I recently attended a webinar with Piera Toniolo, Dolce & Gabbana’s Global Head of Influencer Marketing, who shared how one of the world’s most iconic luxury brands approaches creator partnerships. While nonprofit budgets look nothing like those of luxury fashion brands, the strategic framework she outlined translates remarkably well to mission-driven work.
The New Creator Economy: Fewer Deals, Deeper Impact
Here’s the stat that caught my attention: 97% of CMOs are planning to spend more on influencer marketing this year, with some allocating up to a quarter of their total marketing budget to influencer engagement. But the real shift? Creators are accepting fewer brand deals and prioritizing deeper, longer-term relationships.
This actually benefits mission-driven organizations. You don’t need dozens of one-off creator posts. You need the right creators who can genuinely connect your mission to their audience and sustain the conversation over time.
Influencer Layering: The PR Approach Applied to Creators
Toniolo outlined a layered, or tiered, influencer marketing strategy that sounded remarkably similar to the PR pros here at Teak Media. For Dolce & Gabanna, mega and macro influencers (100K+ followers) are storytellers who grab attention and create aspiration. They handle awareness and elevation. Mid-tier creators (10K-100K followers) are reviewers and experts who build credibility, driving consideration and deeper understanding. Micro-influencers (1K-10K followers) are daily users with highly engaged audiences who focus on conversion and action.
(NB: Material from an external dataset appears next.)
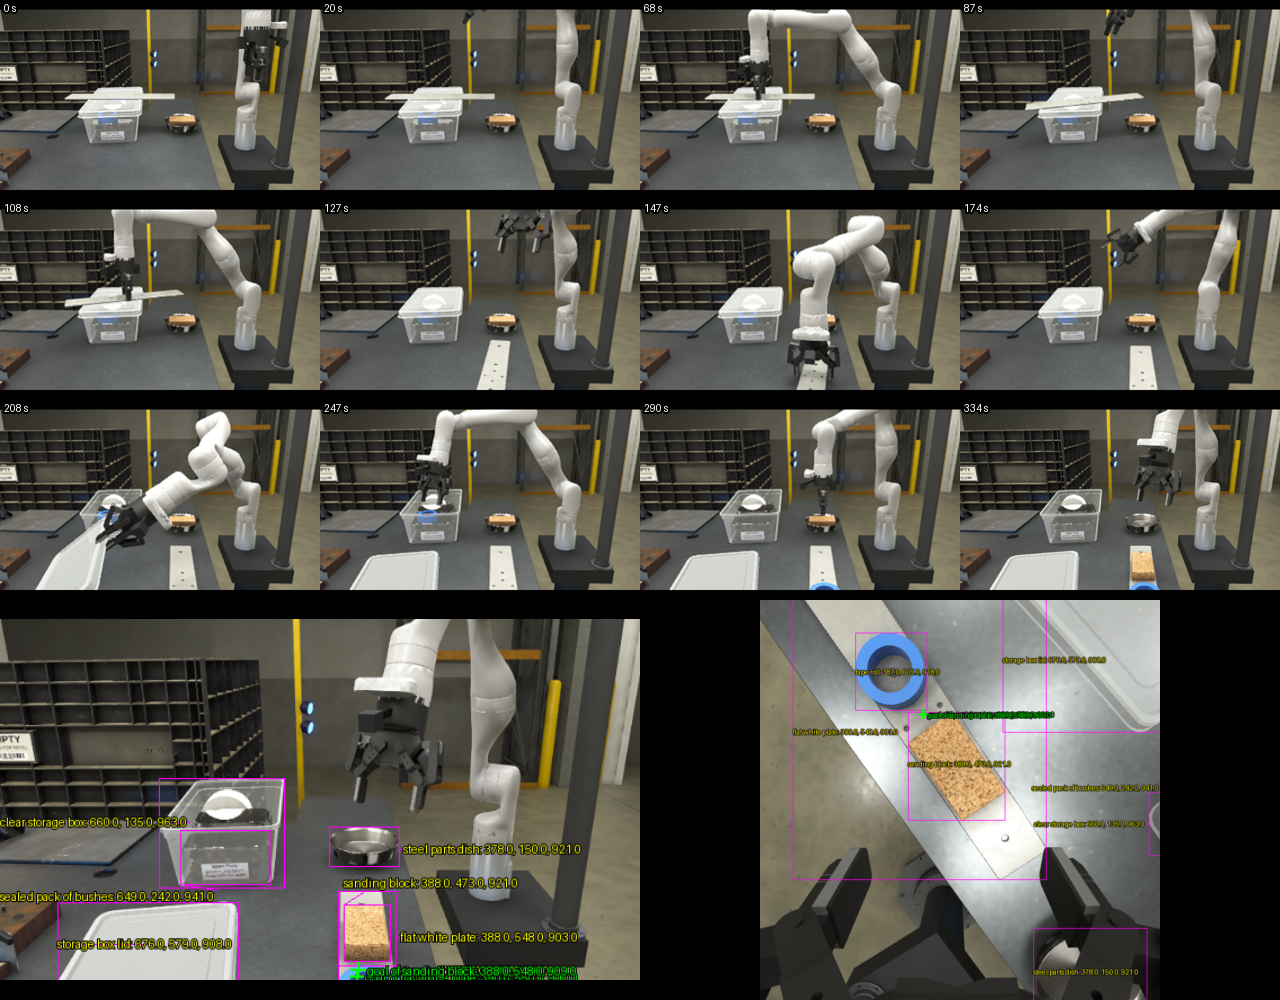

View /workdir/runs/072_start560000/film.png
This is exactly how we build our media strategies.
Rather than pitching only international and national news outlets, hoping for the biggest reach possible, we implement a top down and bottom up approach, which means we layer national outlets for reach, regional media for relevance, trade publications for credibility, and hyperlocal coverage for community connection.
Mega-influencers introduce your mission to new audiences. Mid-tier creators explain why your work matters. Micro-influencers drive meaningful engagement and action. Different tiers serve different purposes, just like different media outlets.
Platform Strategy: Meeting Audiences Where They Are
D&G’s per-platform approach is simple: Instagram for awareness and elevation. TikTok for authenticity and consideration. YouTube for education and exploration. Each platform serves a distinct purpose with content designed specifically for its strengths.
Instagram might showcase galas and milestones, while TikTok could feature day-in-the-life content from staff or those served by your organization. YouTube might host longer-form storytelling about program impact. A promotional brand video will perform better on Instagram than on TikTok, where viewers expect and value organic and “raw” content. Be intentional about which platforms serve which goals, and design your content accordingly.
The Balance Between Data and Instinct
D&G looks at influencer share of voice (how much creators talk about your brand compared to how much they post about competitors), audience quality, and earned media value. Global luxury brands have the resources and infrastructure to monitor these sophisticated metrics. But they also trust their creative teams to identify cultural moments and authentic opportunities for engagement.
Most nonprofits don’t have access to that level of analytics, and that’s okay. Start with what you can reasonably track. Are you seeing meaningful interactions like saves, shares, or thoughtful comments that signal deeper connection? If you can track conversions like volunteer sign-ups, donations, or event registrations that come in through influencer campaigns, great. If you can’t, look at leading indicators like profile visits, link clicks, or DM inquiries.
The D&G lesson here is about balance. Track what you can and don’t let the absence of perfect data stop you from moving forward. Trust your team’s judgment about which creators feel right and which trending moments might align with your mission. A creator partnership might not drive immediate donations, but it could be building long-term awareness, strengthening your reputation, or reaching an entirely new audience you couldn’t access otherwise.
Create an Experience, Not Just Content
D&G sells the mystery and intrigue of Italian culture. Their influencer marketing strategy maintains luxury’s elite status while making it feel accessible. When micro-influencers share their morning ritual featuring D&G fragrance, they’re extending the brand’s storytelling without cheapening it. Relatable moments allow everyday consumers to get a glimpse into an aspirational lifestyle.
The same principle applies when nonprofits and mission-driven organizations work with creators. They are selling something intangible: a feeling, a connection, an invitation into a movement. Partner with an eco-friendly lifestyle creator to connect your environmental work to sustainable choices, a parenting influencer to frame your youth mentorship mission through raising confident kids, or a local food blogger to tell your food justice story through a community meal.
The creator gives your mission context and accessibility. D&G doesn’t ask influencers to sell perfume, they ask them to share moments of Italian-inspired beauty. Similarly, you’re asking creators to show their audience how your organization’s work fits into values and experiences their followers already care about, in a way that feels authentic, natural to their content, and true to their voice.
Luxury fashion and nonprofit communications might seem worlds apart, but the fundamentals of influential storytelling remain the same: authenticity, strategic layering, cultural relevance, and creating experiences that resonate emotionally.